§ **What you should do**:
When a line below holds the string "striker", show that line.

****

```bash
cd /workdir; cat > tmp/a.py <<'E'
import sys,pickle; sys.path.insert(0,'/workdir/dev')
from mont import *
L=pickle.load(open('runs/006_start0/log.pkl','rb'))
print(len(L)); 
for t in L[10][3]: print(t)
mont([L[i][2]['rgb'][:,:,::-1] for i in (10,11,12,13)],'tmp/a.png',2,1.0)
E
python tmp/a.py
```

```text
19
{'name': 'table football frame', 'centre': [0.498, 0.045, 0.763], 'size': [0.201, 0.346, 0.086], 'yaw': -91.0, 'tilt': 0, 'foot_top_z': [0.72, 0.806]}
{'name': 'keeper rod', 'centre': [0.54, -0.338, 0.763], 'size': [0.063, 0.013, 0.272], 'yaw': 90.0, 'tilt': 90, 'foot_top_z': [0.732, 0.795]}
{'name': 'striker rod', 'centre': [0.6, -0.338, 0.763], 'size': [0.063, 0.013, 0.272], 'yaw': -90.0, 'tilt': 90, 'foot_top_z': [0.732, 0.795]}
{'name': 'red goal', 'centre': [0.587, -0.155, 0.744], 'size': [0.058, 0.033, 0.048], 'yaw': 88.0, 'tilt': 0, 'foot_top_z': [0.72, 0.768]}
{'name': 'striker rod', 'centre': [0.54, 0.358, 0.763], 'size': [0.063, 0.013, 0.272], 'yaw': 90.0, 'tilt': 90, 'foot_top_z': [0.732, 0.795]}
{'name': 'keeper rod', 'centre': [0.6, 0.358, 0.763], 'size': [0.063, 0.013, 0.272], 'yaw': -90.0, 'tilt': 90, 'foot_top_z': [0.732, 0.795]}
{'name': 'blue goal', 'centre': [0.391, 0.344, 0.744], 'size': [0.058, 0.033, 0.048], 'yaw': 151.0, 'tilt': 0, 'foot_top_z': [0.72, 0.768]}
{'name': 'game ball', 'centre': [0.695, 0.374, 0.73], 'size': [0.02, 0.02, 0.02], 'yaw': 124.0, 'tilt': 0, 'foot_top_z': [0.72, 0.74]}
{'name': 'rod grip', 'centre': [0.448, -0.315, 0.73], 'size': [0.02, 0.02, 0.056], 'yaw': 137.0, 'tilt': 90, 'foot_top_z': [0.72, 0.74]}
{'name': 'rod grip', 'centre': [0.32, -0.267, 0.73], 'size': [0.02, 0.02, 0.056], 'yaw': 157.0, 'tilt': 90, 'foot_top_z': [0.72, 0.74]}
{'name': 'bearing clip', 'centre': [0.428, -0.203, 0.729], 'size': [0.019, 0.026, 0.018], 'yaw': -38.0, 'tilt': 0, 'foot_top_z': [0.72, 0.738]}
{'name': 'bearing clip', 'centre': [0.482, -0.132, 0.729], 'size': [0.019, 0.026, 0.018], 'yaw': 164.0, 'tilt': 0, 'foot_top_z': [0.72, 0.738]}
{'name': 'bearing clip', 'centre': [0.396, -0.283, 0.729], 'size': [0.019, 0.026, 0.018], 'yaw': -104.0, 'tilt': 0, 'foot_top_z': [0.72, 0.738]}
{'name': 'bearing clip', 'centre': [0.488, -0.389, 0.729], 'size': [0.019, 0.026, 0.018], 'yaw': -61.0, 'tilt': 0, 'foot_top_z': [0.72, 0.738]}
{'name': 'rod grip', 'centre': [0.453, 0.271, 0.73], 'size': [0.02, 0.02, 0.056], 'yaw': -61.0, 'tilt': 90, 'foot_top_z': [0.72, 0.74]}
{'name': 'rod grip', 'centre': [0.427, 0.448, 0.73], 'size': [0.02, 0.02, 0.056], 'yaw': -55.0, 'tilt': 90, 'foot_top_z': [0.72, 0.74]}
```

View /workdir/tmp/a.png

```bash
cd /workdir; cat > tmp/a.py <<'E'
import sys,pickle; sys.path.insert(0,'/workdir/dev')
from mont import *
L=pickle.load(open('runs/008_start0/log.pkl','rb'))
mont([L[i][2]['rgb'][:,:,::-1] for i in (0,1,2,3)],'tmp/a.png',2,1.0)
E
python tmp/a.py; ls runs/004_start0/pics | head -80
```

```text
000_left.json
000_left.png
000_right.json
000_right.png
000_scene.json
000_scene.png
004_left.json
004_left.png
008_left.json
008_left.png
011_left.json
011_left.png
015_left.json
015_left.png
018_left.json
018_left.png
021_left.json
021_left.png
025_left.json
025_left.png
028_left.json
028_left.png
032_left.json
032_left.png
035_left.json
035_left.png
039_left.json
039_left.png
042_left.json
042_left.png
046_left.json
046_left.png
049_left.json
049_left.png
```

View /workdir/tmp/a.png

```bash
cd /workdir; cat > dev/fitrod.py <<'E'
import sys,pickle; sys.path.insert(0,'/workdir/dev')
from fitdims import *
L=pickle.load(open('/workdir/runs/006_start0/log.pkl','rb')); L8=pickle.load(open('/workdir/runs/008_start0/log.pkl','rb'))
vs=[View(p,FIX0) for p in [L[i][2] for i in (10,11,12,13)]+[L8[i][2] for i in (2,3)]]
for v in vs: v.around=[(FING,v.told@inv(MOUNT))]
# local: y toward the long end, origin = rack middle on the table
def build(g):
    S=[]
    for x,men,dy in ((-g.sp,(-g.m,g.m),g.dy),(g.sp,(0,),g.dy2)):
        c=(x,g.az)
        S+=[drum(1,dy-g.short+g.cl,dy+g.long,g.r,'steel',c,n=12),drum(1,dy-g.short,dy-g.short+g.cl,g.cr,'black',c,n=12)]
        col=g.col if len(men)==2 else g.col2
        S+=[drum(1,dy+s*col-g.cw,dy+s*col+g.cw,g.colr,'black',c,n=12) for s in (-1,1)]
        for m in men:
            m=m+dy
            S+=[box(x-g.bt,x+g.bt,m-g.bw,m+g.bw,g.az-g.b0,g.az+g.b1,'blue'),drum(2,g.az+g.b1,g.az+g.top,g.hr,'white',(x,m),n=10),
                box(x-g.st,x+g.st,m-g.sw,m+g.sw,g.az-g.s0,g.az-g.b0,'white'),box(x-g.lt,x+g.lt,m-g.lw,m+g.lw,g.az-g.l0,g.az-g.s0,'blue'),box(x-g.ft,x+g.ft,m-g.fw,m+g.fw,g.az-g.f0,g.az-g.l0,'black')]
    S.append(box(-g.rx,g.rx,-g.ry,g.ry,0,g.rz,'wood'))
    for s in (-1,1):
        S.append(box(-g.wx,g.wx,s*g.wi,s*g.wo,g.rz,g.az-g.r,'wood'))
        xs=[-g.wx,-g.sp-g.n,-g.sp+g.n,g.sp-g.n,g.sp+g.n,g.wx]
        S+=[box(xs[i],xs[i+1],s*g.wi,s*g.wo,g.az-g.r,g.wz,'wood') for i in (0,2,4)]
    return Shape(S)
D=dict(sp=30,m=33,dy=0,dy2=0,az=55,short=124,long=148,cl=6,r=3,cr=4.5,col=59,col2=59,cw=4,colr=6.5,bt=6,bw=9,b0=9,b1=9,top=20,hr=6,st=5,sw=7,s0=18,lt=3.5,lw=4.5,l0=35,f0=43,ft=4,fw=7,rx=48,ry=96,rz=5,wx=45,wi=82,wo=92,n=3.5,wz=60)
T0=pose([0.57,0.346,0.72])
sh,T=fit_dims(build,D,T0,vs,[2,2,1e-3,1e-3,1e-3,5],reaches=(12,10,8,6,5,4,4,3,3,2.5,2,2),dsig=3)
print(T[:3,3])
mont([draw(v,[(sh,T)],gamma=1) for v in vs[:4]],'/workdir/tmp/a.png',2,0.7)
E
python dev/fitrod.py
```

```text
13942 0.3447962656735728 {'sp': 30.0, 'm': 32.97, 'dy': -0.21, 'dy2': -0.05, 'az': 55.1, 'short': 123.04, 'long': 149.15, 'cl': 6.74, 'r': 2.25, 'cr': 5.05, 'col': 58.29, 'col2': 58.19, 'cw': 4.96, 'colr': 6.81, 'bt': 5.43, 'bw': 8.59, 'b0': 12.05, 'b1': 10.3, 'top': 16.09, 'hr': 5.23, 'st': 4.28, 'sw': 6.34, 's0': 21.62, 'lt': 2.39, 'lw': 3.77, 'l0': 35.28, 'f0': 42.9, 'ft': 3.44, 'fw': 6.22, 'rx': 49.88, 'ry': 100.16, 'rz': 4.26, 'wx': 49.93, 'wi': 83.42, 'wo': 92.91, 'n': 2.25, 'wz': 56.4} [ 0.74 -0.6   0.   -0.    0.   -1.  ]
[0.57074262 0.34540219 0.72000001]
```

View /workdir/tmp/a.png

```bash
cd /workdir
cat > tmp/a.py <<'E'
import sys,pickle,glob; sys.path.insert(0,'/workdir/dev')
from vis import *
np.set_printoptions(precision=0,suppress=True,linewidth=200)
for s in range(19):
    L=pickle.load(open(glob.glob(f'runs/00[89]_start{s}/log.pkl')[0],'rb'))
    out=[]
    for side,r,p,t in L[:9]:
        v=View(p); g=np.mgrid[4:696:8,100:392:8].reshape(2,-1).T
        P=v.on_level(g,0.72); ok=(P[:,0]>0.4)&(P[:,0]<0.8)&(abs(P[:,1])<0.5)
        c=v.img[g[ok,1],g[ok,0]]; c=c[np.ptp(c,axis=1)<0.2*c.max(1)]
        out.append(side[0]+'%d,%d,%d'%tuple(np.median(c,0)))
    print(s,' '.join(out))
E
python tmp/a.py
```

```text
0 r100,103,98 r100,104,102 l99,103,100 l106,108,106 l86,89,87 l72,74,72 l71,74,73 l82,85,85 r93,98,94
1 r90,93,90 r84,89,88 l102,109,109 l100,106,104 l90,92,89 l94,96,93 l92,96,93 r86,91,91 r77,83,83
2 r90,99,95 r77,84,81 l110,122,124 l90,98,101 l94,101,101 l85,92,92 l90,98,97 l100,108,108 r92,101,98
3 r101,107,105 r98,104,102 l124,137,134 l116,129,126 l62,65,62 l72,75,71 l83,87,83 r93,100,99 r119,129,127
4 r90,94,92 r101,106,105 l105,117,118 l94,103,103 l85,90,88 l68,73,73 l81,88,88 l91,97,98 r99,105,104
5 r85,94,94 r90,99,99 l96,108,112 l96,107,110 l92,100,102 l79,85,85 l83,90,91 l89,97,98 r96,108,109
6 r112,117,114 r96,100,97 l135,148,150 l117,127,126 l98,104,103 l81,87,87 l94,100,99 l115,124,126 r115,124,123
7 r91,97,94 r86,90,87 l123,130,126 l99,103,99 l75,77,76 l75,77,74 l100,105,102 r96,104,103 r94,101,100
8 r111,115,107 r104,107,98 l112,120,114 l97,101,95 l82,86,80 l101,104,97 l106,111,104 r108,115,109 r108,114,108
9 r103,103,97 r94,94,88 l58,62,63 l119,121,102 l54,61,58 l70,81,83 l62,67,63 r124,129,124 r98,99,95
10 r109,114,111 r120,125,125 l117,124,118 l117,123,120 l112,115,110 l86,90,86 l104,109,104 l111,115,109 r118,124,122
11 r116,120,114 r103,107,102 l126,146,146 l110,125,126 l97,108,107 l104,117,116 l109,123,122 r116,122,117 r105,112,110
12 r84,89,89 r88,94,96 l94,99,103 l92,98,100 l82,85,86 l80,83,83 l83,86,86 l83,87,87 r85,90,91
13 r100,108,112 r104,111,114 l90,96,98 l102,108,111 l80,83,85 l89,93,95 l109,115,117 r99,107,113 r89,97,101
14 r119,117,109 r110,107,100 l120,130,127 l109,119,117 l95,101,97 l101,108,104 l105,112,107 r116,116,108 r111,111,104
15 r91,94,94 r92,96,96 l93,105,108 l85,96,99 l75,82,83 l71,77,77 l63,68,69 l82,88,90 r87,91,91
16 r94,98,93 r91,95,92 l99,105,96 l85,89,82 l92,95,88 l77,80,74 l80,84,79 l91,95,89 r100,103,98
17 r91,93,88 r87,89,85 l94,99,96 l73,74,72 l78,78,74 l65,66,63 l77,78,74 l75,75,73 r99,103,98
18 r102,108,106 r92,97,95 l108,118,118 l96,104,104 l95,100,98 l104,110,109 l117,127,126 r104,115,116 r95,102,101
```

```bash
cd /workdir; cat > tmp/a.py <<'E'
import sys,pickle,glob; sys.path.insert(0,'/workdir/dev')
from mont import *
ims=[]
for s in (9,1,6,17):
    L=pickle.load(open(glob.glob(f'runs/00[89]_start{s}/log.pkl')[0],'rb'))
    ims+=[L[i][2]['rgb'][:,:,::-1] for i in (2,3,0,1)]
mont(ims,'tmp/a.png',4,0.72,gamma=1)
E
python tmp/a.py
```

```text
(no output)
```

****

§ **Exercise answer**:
{'name': 'striker rod', 'centre': [0.6, -0.338, 0.763], 'size': [0.063, 0.013, 0.272], 'yaw': -90.0, 'tilt': 90, 'foot_top_z': [0.732, 0.795]}
{'name': 'striker rod', 'centre': [0.54, 0.358, 0.763], 'size': [0.063, 0.013, 0.272], 'yaw': 90.0, 'tilt': 90, 'foot_top_z': [0.732, 0.795]}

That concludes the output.